In light of trial counsel's defense, any taint in the proceedings caused by the father's vouching testimony was not significant enough to affect the trial's outcome. I see no prejudice.

PRACTICAL CONCERNS

In addition to my disagreement with the 'majority's disposition of this case, I am concerned with the long term effects of today's decision. Claims of ineffective assistance of counsel are to be resolved on a case by case basis, in light of the facts of each case. Murphy, supra at 268. In this case, however, the majority has effectively adopted a per se rule that failure to object to vouching testimony constitutes ineffective assistance of counsel warranting a new trial, and has thereby consigned the criminal trial process to two unnecessary evils.

First, our trial judges, who will read and learn today's decision, will be faced with *1048three unpalatable alternatives when vouching testimony is offered without objection: 1) sua sponte admonish the jury to ignore the vouching testimony or ask if defense counsel has any objection to the testimony; 2) sua sponte declare a mistrial since, if the jury convicts, reversal is guaranteed, or; 3) let the case go to the jury, and if the jury convicts, leave space on the docket for the retrial since, again, reversal is guaranteed.

Second, today's decision places an ill-advised weapon in defense counsels' strategic armories. If counsel for a criminal defendant has a strong suspicion the client will be convicted, a bit of vouching testimony from a prosecution witness will be like manna from heaven: sit back, decline to object, let someone else take the appeal, tolerate being called ineffective, and hope that the passage of time will either cow the State into foregoing a retrial, or so attenuate the State's case that a retrial will result in an acquittal. To the extent this seenario is followed, the counsel we in the appellate courts call ineffective may, in fact, be among the most effective.1

CONCLUSION

In my view, Sims has failed to demonstrate either that his trial counsel's performance was deficient or that, even if it was, he suffered any prejudice. Moreover, today's adoption of a per se rule raises problems that can plague us for years to come.

. In raising this scenario, I do not imply any lack of scruples or professional ethics on the part of defense counsel. "[CJriminal defense attorneys and public defenders perform a valuable and highly respected service to the judicial process." Bardonner v. State (1992), Ind.App., 587 N.E.2d 1353, 1361, n. 8, trans. denied.
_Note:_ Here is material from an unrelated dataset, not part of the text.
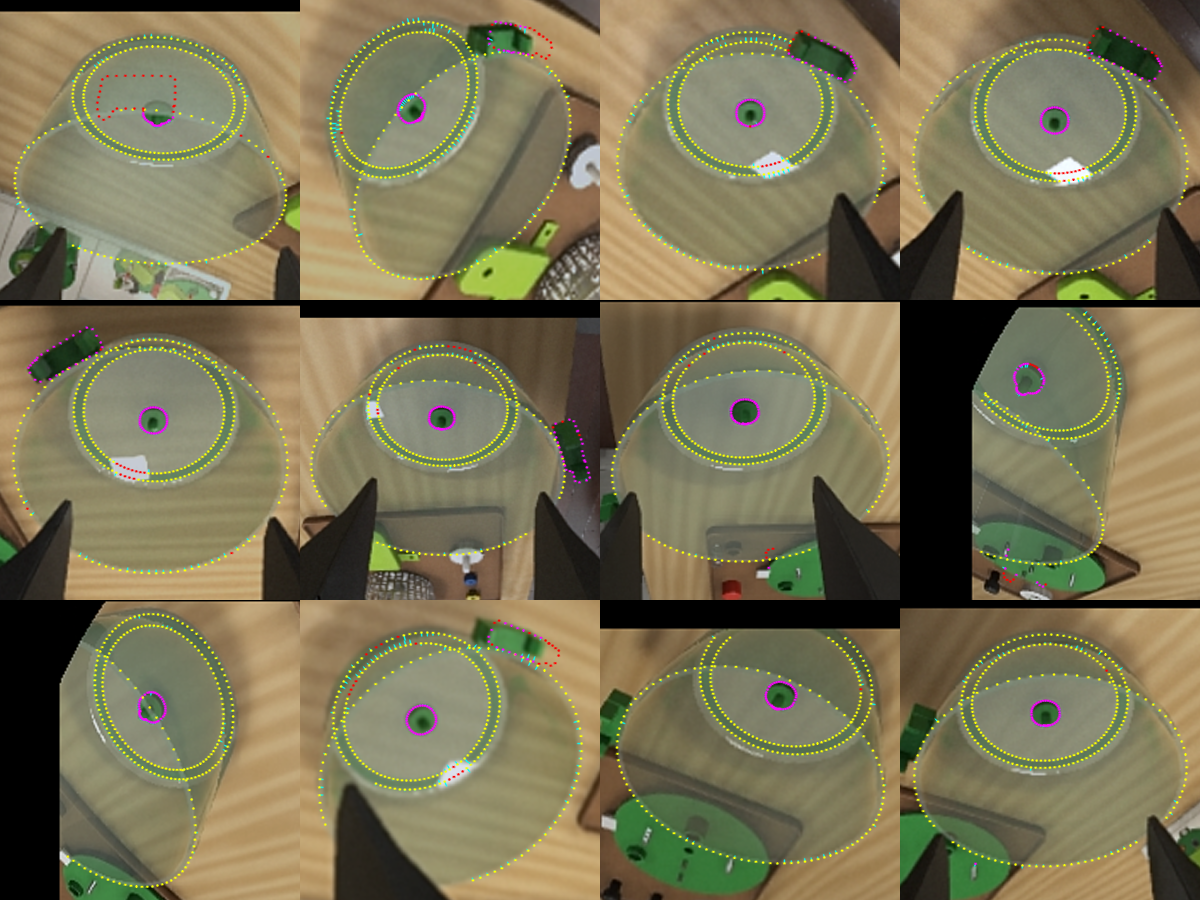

I do not see a conscious decision not to object as a violation of defense counsel's duties of candor to the court under Ind.Prof, Conduct Rule 3.3 and fairness to opposing counsel under Ind.Prof. Conduct Rule 3.4. Rather, I view it as simply another element of defense counsel's duty of zealous advocacy on behalf of the client. If the State introduces vouching testimony after today, both the State and we who crafted today's rule will have to live with the consequences of defense counsel who rightly use the rule to their clients' advantage.